The following text comes from the program for the 2007 Bard College concert series and symposium entitled Elgar and His World, which was organized by Leon Botstein, Christopher H. Gibbs, and Robert Martin, Artistic Directors, Irene Zedlacher, Executive Director, and Byron Adams, Scholar in Residence 2007. Readers may wish to consult the festival site for additional information about this and past festivals and related publications, including Elgar and His World, ed. Byron Adams, which Princeton University Press published in 2007.

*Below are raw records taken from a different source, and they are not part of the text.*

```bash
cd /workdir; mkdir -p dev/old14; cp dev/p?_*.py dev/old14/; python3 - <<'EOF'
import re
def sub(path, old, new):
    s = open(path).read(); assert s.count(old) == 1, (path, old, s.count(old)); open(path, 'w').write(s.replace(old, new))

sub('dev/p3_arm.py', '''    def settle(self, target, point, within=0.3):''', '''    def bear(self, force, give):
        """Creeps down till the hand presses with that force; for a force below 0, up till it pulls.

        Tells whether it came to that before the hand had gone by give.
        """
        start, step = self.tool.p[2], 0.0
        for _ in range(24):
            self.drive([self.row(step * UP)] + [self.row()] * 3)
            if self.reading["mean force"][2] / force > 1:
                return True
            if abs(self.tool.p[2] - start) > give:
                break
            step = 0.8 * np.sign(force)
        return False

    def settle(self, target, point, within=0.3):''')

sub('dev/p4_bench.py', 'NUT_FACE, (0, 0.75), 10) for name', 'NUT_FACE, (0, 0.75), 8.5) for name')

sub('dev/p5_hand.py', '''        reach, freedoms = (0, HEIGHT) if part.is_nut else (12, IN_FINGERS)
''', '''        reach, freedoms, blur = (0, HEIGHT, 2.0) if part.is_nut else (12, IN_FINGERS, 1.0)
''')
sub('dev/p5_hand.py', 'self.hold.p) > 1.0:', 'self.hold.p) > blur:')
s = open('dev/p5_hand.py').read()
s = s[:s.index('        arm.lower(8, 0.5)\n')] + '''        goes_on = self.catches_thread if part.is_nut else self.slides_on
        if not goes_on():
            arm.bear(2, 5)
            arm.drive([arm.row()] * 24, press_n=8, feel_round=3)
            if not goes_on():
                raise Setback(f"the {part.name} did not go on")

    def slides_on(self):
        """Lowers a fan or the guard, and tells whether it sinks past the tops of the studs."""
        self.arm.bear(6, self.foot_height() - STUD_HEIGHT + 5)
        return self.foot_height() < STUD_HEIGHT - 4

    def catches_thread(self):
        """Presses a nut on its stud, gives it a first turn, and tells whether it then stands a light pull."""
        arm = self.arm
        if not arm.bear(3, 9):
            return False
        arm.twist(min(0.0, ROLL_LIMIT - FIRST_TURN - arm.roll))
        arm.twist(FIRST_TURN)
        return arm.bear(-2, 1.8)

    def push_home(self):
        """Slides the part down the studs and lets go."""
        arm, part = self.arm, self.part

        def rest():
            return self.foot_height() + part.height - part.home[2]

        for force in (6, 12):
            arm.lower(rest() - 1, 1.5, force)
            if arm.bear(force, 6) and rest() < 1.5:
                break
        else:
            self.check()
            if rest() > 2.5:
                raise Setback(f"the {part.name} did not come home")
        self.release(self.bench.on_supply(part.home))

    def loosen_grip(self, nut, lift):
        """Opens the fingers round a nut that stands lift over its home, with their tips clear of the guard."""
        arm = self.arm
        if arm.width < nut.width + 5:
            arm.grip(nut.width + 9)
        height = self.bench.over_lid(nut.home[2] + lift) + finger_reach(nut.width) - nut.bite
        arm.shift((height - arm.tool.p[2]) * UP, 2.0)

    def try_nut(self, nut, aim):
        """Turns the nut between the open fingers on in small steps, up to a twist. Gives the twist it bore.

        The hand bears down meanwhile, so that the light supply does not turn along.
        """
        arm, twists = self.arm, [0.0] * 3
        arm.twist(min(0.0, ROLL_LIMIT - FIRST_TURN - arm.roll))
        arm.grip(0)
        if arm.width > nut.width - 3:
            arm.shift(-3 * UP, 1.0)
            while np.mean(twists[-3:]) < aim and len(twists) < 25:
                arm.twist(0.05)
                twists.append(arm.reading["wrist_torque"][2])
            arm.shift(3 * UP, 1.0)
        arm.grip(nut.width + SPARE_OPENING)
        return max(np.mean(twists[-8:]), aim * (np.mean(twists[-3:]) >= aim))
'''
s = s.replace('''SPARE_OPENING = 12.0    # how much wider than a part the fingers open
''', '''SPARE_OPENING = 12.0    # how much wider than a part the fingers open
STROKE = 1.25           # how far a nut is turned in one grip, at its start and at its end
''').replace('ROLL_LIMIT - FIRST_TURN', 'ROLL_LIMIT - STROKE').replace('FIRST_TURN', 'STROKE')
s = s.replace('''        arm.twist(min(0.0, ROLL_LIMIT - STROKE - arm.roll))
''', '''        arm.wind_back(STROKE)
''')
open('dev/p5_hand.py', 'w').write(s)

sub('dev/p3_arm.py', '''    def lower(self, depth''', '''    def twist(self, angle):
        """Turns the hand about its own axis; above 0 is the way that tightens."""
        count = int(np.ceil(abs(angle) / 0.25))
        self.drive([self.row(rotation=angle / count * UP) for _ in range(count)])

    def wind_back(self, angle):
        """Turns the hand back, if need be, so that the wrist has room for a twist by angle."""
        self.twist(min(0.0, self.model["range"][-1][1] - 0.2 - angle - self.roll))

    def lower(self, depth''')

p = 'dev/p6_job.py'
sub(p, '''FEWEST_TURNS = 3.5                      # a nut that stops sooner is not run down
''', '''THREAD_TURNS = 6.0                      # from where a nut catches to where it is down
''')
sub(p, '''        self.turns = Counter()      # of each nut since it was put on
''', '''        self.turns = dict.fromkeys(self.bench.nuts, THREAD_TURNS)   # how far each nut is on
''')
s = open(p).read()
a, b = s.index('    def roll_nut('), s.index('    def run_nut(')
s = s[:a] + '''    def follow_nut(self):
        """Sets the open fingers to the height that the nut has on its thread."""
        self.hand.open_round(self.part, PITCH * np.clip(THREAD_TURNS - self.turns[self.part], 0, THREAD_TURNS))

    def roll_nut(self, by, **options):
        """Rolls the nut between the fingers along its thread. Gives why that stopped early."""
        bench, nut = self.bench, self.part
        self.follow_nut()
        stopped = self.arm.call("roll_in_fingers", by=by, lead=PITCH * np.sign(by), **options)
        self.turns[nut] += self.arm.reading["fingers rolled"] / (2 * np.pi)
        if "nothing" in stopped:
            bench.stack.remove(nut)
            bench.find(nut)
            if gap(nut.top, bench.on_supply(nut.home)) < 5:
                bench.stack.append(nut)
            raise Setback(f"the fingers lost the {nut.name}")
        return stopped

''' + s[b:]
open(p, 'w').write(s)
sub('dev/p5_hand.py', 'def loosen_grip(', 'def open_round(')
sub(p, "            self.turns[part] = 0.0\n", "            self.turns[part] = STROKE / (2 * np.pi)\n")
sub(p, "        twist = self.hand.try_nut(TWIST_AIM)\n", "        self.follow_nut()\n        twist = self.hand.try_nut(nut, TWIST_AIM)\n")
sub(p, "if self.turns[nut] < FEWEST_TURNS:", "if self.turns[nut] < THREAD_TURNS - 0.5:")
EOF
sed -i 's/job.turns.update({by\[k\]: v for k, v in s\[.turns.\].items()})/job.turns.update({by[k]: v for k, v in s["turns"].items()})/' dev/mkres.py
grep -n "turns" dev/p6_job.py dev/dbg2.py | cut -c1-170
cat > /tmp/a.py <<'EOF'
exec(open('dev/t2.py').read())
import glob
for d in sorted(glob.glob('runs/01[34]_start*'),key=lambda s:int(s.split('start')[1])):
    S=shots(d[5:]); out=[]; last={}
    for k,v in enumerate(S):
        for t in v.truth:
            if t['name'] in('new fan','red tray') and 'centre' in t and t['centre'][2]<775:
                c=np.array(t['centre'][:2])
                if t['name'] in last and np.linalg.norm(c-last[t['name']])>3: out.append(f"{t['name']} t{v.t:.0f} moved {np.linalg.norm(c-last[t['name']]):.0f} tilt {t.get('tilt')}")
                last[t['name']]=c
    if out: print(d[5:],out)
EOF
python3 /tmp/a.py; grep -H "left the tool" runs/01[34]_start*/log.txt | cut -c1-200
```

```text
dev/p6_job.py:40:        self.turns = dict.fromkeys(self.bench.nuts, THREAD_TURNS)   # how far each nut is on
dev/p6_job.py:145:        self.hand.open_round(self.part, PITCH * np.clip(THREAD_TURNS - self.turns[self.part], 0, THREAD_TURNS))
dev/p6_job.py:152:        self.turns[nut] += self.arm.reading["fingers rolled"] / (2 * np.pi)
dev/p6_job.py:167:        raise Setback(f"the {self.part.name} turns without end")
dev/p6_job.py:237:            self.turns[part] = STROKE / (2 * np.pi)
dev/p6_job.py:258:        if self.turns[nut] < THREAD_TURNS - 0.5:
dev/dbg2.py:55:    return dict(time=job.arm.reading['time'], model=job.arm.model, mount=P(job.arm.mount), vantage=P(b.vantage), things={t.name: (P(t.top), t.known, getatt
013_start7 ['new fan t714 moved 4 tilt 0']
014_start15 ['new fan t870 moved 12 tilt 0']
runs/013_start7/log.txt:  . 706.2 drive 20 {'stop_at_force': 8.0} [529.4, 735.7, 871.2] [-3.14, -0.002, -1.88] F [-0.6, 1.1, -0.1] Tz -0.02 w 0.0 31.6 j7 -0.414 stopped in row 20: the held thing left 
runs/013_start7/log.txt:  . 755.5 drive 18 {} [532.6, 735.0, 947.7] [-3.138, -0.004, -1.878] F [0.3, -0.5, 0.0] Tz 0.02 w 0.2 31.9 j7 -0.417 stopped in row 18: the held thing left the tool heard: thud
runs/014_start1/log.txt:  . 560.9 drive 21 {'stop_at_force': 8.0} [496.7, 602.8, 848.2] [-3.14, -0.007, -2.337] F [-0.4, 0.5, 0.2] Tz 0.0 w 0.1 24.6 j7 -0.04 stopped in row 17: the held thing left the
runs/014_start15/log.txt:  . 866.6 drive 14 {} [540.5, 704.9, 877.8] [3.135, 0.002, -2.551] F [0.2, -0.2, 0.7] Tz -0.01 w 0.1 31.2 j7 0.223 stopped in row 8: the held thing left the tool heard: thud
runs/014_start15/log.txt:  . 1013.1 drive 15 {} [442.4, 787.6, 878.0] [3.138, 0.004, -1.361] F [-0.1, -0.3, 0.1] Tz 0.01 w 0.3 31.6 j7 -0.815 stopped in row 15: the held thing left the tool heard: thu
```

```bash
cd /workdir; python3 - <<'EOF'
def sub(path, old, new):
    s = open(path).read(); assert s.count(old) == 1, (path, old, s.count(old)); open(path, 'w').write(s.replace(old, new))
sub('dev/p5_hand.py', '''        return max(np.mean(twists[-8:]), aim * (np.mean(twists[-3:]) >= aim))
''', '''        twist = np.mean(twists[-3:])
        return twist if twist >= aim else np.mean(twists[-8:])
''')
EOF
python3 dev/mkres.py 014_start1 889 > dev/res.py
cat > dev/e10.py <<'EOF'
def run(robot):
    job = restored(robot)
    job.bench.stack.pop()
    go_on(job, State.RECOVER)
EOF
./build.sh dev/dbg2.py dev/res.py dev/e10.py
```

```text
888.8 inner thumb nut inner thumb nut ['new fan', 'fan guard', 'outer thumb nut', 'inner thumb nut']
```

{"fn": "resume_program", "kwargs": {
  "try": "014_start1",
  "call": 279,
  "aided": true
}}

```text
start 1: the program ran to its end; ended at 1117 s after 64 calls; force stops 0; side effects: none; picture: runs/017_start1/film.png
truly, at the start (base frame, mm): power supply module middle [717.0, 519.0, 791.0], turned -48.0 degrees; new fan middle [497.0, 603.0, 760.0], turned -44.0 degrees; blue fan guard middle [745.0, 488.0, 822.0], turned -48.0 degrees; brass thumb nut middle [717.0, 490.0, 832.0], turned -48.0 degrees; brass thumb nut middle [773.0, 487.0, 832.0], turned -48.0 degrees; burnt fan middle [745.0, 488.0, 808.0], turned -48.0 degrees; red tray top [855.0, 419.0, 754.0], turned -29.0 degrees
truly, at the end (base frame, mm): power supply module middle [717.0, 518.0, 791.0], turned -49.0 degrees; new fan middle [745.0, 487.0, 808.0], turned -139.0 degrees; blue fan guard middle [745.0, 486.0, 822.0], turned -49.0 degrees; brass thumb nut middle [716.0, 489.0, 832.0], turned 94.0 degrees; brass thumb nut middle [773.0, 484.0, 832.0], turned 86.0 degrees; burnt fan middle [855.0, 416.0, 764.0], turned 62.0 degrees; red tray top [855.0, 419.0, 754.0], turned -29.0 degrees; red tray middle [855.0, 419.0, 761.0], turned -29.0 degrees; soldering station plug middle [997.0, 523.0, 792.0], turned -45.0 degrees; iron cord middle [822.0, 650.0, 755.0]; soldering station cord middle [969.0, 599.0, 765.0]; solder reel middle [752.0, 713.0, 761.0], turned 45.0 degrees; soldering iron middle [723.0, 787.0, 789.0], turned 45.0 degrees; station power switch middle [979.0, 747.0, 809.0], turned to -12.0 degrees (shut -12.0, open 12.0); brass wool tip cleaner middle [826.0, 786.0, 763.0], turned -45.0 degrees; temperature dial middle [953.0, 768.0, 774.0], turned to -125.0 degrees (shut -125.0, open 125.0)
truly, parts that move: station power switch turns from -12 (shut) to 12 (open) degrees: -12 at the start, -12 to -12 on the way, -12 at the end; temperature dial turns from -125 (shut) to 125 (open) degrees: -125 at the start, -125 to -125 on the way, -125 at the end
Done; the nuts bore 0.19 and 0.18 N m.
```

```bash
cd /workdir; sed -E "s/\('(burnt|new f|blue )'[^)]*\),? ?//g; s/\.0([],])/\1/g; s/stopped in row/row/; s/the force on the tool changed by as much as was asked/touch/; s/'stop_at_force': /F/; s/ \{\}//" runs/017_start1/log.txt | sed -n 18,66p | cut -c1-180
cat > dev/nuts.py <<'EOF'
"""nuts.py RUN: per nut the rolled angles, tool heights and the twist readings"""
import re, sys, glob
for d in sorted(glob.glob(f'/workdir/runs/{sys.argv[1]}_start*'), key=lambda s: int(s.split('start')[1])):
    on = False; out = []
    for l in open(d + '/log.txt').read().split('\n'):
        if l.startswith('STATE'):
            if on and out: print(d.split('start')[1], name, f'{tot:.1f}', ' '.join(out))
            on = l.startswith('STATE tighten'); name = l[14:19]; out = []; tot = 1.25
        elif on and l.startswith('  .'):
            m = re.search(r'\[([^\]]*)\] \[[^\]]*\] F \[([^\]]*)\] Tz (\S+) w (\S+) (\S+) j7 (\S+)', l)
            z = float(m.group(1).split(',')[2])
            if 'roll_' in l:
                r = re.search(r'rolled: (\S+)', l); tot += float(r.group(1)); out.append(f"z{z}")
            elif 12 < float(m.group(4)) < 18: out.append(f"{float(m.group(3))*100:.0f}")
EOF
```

"This is the best of me; for the rest, I ate, and drank, and slept, loved and hated, like another;my life was as the vapour, and is not; but this I saw and knew: this, if anything of mine, is worth your memory." — John Ruskin, Sesame and Lilies, affixed by Elgar to the score of The Dream of Gerontius ,
hroughout his life, Elgar felt that he was an outsider. Many factors undoubtedly contributed to this feeling, most obviously his attempts to be accepted fully in the upper-class circles in which he found himself following his marriage in 1889 to Alice Roberts, the daughter of a celebrated general. But apart from his lower-middle-class upbringing, he was further marked apart from his peers by his Roman Catholicism. Though English Catholics had been granted emancipation in 1829, they were viewed with a lingering degree of suspicion by the Protestant majority in England. Given Elgar's yearning for social acceptance, it was perhaps inevitable that he should have had a complex relationship with his faith, the path of which can be traced out in the creation of his three mature oratorios. The intensely personal, individualistic and overtly Catholic The Dream of Gerontius, a commission for the 1900 Birmingham Festival, gives way to an acceptable Anglicanism in The Apostles (premiered at the Birmingham Festival in 1903) and The Kingdom (given at the 1906 Birmingham Festival) — both products of a period during which the composer appears to have undergone a personal crisis of faith. The third oratorio in the projected trilogy, The Last Judgement, was — perhaps tellingly — never completed.
The Kingdom, Op. 51
The texts of both The Apostles and The Kingdom are drawn chiefly from biblical sources, as was the convention for oratorios at the time. The Kingdom picks up the narrative of the biblical story immediately after Christ's Ascension, the event that formed the climax of The Apostles. Elgar highlights the continuity between the two works in the later oratorio's orchestral Prelude. Important thematic ideas from The Apostles are presented together with new themes in a two-part structure that begins by reviewing the main events of the earlier work. Elgar arranges these themes to highlight Peter's role as the leader of the Apostles, and the importance of his position is emphasized by the conspicuous repetition of his own theme, introduced first by three trumpets and finally by the full brass section. The second part of the Prelude foreshadows the coming action, including a new processional theme characterized by August Jaeger, who wrote an explication of the score for the premiere, as representing "New Faith." The Kingdom follows the story of the Apostles from their meeting in the Upper Room to select a replacement for Judas, the descent of the Holy Ghost at Pentecost, and the disciples' arrest and miraculous escape.>/p>
The Kingdom is a more contemplative work than The Apostles, and this quality is captured most effectively in the Virgin Mary's soliloquy "The Sun Goeth Down" which concludes Part IV. Prompted by Peter and John's arrest following their teachings at the Temple, Mary ruminates on these events, recalling with wonder the Apostle's faith and the glories of God. The orchestral accompaniment surrounds Mary with a nimbus of delicate sonority, and Elgar fleetingly quotes from two ancient Hebrew melodies, "Hymn of Weeping" and "Hymn of Parting," together with leitmotives drawn from earlier in the oratorio. The choral setting of The Lord's Prayer that concludes The Kingdom was actually written alongside the music for The Apostles. In many ways, it is an example of a conventional oratorio finale: a universally understood proclamation of faith and praise, recalling the anthems of an Anglican church service. Once again, Elgar uses leitmotives, with the orchestra commenting on and expanding upon the meaning of the words.This conclusion builds to a powerful climax through the line "for Thine is the kingdom, and the pow'r, and the glory for ever and ever," but Elgar closes on a contemplative note, in keeping with the general tone of the oratorio, as John and Peter offer their testimony. Finally, the orchestra presents an augmented version of the "New Faith" motif, indicating that the Apostles' journey from confused, ordinary men to enlightened servants of God is now consummated fully.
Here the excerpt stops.